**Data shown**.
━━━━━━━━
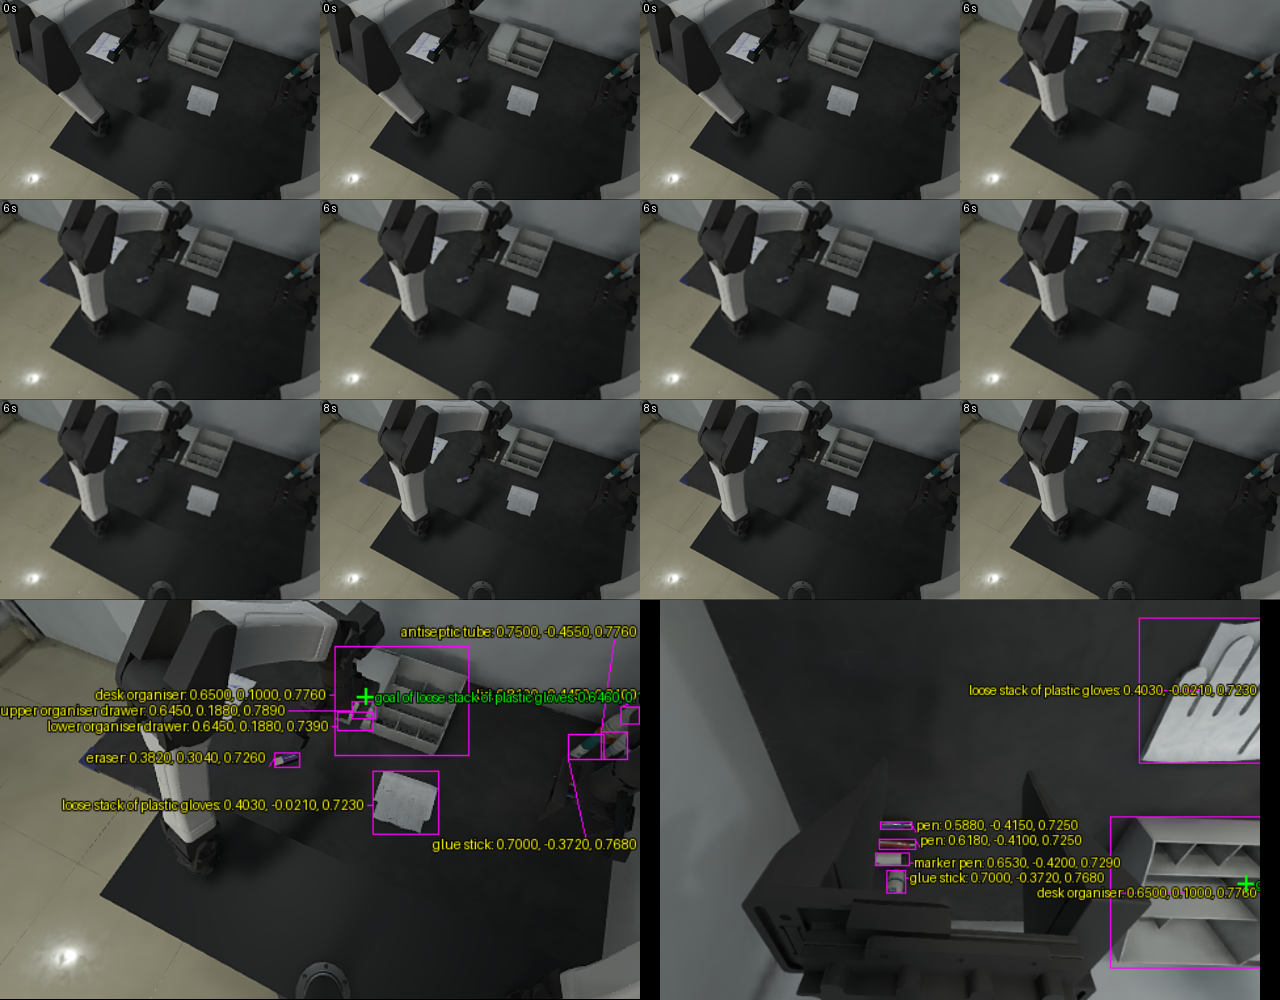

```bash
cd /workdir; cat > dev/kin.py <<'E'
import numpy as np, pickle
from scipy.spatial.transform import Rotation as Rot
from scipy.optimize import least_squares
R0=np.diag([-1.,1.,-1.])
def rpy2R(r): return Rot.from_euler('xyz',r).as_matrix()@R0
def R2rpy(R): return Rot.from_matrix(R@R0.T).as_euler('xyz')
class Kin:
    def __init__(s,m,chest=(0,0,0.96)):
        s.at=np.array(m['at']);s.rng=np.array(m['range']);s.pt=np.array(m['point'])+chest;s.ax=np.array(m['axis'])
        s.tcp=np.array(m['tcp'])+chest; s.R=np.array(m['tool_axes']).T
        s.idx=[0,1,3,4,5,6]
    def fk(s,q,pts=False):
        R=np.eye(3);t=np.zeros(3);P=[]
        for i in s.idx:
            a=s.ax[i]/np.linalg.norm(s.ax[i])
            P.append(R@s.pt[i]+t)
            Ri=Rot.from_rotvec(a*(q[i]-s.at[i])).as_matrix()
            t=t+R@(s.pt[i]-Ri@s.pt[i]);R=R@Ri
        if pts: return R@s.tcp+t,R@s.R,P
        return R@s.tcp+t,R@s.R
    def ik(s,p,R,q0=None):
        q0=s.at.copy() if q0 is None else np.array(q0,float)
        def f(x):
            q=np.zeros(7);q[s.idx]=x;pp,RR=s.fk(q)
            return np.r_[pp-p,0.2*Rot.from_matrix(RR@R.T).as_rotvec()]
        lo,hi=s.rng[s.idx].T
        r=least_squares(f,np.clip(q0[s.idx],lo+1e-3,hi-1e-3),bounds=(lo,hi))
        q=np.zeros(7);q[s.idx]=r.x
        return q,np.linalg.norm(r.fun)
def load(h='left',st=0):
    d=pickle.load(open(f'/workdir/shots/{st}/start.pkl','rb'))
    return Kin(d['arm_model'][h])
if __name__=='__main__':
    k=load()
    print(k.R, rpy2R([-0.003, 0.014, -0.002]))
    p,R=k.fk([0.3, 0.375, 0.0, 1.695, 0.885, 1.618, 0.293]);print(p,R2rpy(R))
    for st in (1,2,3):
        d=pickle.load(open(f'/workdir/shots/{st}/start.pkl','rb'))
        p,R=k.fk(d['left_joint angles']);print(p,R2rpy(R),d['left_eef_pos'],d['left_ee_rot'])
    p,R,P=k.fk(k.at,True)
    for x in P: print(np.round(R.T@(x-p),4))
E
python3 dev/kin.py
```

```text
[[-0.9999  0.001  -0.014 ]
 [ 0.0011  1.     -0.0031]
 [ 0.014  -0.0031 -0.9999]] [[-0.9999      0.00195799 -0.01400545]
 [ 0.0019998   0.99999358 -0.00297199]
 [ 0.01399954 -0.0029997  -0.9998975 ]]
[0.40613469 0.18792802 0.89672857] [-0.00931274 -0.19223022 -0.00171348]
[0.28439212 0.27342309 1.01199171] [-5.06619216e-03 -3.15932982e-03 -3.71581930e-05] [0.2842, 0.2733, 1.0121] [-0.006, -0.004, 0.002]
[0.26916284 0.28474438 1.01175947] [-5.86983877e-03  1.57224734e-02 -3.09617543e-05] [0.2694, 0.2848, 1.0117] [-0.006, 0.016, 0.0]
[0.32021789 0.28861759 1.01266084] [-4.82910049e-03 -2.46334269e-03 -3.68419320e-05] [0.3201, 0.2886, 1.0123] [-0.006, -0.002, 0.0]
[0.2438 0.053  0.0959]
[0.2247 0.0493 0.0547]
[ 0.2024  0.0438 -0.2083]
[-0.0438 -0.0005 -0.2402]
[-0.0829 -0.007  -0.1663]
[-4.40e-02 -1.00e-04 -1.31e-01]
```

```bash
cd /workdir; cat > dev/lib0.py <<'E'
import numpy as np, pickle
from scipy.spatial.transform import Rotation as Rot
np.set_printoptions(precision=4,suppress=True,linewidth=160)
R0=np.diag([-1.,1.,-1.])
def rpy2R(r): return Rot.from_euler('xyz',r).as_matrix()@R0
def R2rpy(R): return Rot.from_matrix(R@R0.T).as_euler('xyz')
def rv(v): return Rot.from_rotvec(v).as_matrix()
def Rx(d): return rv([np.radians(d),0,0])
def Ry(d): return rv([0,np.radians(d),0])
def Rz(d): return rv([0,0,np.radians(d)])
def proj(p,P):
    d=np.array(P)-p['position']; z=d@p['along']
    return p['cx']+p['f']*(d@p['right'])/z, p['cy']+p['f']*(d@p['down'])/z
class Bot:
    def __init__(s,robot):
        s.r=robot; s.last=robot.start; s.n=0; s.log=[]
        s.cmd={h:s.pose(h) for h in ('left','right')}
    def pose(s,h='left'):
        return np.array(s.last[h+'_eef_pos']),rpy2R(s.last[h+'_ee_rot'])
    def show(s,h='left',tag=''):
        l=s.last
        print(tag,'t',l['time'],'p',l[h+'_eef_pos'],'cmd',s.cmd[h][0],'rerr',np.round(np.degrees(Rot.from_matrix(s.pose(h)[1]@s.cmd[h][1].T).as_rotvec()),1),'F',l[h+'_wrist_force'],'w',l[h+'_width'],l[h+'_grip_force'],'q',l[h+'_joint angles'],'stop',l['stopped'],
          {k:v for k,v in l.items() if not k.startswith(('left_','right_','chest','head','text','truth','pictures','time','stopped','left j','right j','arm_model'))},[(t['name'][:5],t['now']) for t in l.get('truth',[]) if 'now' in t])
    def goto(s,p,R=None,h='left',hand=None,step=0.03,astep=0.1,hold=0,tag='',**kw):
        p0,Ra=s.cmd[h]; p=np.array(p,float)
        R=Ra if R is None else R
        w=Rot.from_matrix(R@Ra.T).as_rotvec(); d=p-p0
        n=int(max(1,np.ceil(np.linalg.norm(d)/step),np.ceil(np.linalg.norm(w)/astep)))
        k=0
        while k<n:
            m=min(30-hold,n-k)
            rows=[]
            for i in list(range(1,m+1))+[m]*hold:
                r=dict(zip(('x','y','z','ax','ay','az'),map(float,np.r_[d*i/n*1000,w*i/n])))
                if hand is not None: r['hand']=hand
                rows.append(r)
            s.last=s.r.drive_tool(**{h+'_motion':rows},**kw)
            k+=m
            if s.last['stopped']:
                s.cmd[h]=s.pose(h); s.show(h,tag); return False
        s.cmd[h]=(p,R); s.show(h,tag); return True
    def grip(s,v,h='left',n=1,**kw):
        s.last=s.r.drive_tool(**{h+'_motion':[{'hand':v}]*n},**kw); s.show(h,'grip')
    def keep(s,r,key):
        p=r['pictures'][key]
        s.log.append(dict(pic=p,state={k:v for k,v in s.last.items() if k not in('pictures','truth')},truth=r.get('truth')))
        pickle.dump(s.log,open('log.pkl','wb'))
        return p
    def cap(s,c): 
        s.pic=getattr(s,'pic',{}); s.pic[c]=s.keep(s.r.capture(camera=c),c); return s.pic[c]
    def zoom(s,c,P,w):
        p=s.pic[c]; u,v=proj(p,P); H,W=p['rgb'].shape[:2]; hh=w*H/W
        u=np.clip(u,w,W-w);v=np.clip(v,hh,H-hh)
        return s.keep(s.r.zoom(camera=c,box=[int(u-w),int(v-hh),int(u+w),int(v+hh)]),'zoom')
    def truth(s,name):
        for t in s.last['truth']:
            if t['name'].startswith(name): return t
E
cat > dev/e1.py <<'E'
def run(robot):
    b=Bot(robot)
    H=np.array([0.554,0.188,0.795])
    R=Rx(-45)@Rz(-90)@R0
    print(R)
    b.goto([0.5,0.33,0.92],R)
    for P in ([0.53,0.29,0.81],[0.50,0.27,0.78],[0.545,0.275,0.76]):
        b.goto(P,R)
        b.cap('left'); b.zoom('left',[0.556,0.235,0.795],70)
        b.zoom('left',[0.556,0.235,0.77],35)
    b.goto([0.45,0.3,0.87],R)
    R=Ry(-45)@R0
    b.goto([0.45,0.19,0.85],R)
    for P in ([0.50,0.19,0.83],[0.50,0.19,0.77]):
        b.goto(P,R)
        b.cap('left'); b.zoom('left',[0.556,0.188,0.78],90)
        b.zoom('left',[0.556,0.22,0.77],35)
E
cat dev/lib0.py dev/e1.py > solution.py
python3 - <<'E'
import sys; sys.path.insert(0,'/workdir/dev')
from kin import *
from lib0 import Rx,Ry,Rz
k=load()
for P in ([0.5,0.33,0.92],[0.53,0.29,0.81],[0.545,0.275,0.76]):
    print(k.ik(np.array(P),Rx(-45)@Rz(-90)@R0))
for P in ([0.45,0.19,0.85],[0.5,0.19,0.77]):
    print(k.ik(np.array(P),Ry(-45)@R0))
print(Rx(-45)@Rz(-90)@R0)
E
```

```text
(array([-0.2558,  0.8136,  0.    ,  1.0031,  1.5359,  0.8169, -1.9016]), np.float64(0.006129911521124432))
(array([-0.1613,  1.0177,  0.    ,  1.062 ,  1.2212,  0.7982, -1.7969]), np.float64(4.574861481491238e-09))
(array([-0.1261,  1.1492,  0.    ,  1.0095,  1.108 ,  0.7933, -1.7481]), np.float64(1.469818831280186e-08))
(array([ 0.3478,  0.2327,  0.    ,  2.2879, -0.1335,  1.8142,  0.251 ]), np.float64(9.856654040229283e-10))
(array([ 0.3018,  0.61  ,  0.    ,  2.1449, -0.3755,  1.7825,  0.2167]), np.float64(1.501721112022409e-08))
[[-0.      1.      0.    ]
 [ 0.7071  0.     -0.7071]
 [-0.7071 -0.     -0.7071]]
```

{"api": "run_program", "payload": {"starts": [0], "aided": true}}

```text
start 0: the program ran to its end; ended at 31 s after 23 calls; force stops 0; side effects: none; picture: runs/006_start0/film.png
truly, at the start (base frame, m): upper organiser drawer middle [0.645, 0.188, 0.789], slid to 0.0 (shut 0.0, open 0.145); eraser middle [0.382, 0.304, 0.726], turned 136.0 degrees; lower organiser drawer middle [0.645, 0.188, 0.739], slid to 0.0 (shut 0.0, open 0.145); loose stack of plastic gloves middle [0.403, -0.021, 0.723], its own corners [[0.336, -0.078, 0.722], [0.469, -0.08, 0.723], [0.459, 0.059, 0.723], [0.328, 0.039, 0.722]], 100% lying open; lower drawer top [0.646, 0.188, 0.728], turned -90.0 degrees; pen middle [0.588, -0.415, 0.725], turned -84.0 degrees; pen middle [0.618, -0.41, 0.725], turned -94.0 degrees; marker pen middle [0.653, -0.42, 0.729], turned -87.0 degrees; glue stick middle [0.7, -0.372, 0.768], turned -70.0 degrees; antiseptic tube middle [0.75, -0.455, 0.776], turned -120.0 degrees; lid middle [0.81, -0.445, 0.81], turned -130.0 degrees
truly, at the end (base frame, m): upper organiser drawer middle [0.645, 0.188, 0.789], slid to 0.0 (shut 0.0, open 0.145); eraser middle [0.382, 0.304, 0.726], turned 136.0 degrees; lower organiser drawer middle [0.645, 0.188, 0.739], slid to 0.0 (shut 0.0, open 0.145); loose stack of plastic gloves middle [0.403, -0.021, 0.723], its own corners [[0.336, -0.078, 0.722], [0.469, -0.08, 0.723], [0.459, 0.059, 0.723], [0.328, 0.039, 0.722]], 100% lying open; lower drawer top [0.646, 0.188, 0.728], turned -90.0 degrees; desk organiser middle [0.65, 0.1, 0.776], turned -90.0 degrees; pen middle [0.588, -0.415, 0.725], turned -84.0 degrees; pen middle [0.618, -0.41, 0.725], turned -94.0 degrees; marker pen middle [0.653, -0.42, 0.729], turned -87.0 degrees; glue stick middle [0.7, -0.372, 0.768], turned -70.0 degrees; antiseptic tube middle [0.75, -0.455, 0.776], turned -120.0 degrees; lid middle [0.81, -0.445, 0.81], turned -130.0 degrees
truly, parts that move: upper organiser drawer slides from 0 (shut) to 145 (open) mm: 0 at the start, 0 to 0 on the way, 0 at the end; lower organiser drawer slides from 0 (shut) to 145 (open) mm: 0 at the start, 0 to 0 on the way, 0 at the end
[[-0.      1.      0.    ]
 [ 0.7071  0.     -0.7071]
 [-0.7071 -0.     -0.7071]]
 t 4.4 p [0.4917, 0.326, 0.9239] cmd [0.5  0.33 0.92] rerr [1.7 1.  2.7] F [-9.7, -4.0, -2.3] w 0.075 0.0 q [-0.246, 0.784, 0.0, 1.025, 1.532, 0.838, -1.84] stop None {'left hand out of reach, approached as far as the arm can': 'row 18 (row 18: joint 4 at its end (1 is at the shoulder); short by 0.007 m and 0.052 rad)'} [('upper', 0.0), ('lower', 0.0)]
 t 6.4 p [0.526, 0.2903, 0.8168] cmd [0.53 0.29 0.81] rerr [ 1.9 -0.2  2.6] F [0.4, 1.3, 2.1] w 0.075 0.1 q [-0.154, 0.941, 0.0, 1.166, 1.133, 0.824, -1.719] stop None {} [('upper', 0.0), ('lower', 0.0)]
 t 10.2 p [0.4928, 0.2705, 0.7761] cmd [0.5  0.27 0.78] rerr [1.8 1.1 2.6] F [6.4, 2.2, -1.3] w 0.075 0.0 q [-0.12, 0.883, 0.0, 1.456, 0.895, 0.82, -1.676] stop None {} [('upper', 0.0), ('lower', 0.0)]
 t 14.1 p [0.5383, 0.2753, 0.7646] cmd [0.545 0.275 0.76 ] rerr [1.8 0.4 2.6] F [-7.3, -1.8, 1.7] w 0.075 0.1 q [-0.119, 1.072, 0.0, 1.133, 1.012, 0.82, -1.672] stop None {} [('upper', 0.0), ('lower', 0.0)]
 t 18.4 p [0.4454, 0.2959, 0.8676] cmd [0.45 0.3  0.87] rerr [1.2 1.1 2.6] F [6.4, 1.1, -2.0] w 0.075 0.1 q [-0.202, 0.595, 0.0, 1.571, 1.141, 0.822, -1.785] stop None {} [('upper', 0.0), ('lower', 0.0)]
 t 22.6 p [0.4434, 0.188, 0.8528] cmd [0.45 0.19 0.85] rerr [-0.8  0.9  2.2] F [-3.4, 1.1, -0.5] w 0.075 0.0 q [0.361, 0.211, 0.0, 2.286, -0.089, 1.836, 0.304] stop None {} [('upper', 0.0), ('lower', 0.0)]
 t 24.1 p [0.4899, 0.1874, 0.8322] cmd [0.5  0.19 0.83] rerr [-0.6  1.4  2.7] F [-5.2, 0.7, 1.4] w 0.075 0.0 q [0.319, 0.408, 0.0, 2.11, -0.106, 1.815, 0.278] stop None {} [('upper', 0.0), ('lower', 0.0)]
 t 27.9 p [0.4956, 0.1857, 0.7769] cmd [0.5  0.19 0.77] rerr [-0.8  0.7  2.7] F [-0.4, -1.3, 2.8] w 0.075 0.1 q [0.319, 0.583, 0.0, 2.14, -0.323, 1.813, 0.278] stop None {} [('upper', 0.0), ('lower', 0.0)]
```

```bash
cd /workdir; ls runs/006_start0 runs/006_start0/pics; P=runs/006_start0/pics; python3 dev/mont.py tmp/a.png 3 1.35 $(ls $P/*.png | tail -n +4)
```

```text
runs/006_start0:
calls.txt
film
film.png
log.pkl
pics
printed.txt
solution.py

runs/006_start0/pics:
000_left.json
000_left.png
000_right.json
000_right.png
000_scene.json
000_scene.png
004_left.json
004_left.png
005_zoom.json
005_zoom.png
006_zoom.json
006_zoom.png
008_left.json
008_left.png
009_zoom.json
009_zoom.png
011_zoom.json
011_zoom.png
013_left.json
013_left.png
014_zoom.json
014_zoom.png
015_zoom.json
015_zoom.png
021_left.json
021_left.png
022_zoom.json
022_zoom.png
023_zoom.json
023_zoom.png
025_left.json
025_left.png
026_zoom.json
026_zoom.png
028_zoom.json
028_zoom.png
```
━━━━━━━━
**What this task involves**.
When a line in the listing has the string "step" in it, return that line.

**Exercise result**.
    def goto(s,p,R=None,h='left',hand=None,step=0.03,astep=0.1,hold=0,tag='',**kw):
        n=int(max(1,np.ceil(np.linalg.norm(d)/step),np.ceil(np.linalg.norm(w)/astep)))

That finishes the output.